A genetically modified polio virus improved the longer-term survival of patients with a lethal type of brain tumor, according to the results of an early-stage clinical trial published Tuesday.

Twenty-one percent of the patients treated with the virus - all with disease that had recurred - were alive after three years, compared with just 4 percent of those who had undergone standard chemotherapy.

The trial at the Duke Cancer Institute involved patients with glioblastoma, the kind of tumor that Sen. John McCain is battling.

The results were published online in the New England Journal of Medicine and presented Tuesday at an international brain tumor conference in Norway.

Glioblastoma, a difficult-to-treat disease that is the most common of all malignant brain tumors, can cause seizures, headaches, blurred vision and confusion.

Even with aggressive treatment, people who are newly diagnosed typically survive less than 20 months, while those with a recurrence usually die within a year.

Duke researchers opened the Phase 1 trial in 2012 to test the safety of the modified-virus treatment and try to determine the right dose.

After surgeons implanted a catheter in each patient's brain, a small amount of a genetically modified form of the polio virus was infused directly into the tumor. The virus is designed to target the tumor cells and trigger a response by the immune system.

The approach got widespread attention in 2015 when it was covered by the CBS program "60 Minutes". The first participant in the trial was a nursing student who has since gotten married and become a nurse, according to Duke officials.

Tuesday's results were welcomed by experts who were not involved in the study. Yet those scientists strongly urged caution, saying it was too early, and the number of patients in the trial too few, to know just how effective the approach is for glioblastoma.

The polio treatment is one of several "oncolytic viruses" being investigated as anti-cancer agents.

While researchers have long viewed such viruses as potential tools for directly killing cancer, they now suspect that the viruses might be more effective at marshaling the body's immune system against malignancies, according to the National Cancer Institute.

The Duke researchers said the median survival for the 61 patients in the trial was 12.5 months, compared with 11.3 months for the "historical control group".

The latter is a group of patients, used for comparison, who were treated earlier with standard chemotherapy and met the criteria for the polio virus trial.

A subset of patients who received the treatment and survived at least two years got a much bigger boost.

Debra Puffer, a 61-year-old resident of Rome, NY, was diagnosed with glioblastoma in 2014 and was treated with surgery, chemo and radiation.

When the cancer came back, she got the polio virus therapy at Duke and went 2.5 years without a recurrence.

When the cancer returned again, she got a "booster" infusion of the polio virus last August.

She wound up in the hospital with severe side effects. But now, "everything is looking much better," including her brain scans, she said. "I am enjoying my summer."

Annick Desjardins, a Duke neurologist who is one of the lead authors of the study, said the polio virus treatment appears similar to other immunotherapies in that the majority of treated patients don't respond.

However, those who mount "an active immune response" have the real possibility of becoming long-term survivors, she said.

To try to increase the percentage of such responders, scientists opened a Phase 2 trial at Duke and three other medical centers to test the polio virus treatment plus a chemotherapy drug, vs. only the virus.

Researchers also are planning trials for breast cancer and melanoma.

Deepa Subramaniam, director of the brain tumor center at Georgetown Lombardi Comprehensive Cancer Center, called the results "very interesting, enough reason to keep going." But she noted that it was "a very early-phase trial" and that the treatment needed more scrutiny.

John de Groot, a neuro-oncologist at MD Anderson Cancer Center, called the study "good science" but said the therapy's effectiveness needed to be tested in a much larger number of patients and at many medical centers.

Both he and Subramaniam questioned the use of a "historical control group" rather than an actual one.

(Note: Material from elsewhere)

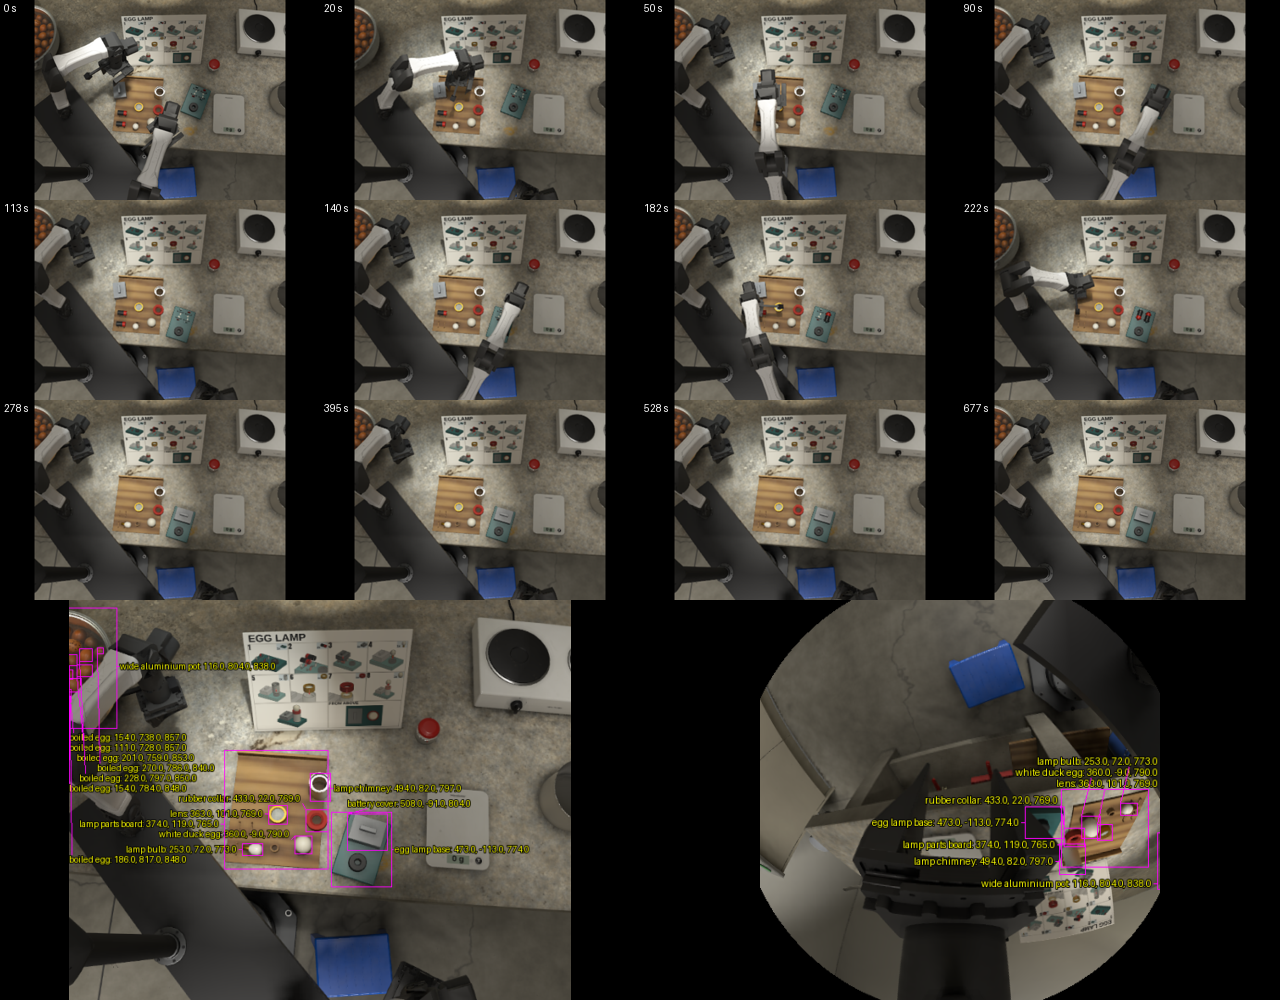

Subramaniam said it was a "suboptimal way to compare" outcomes between patients getting an experimental treatment and those receiving standard therapy.

Desjardins said the study authors decided a traditional randomized trial would have been unethical because those who didn't get the treatment would have been subjected to sham procedures, such as insertion of catheters that did not deliver the virus, so that they wouldn't know whether they were getting the experimental therapy.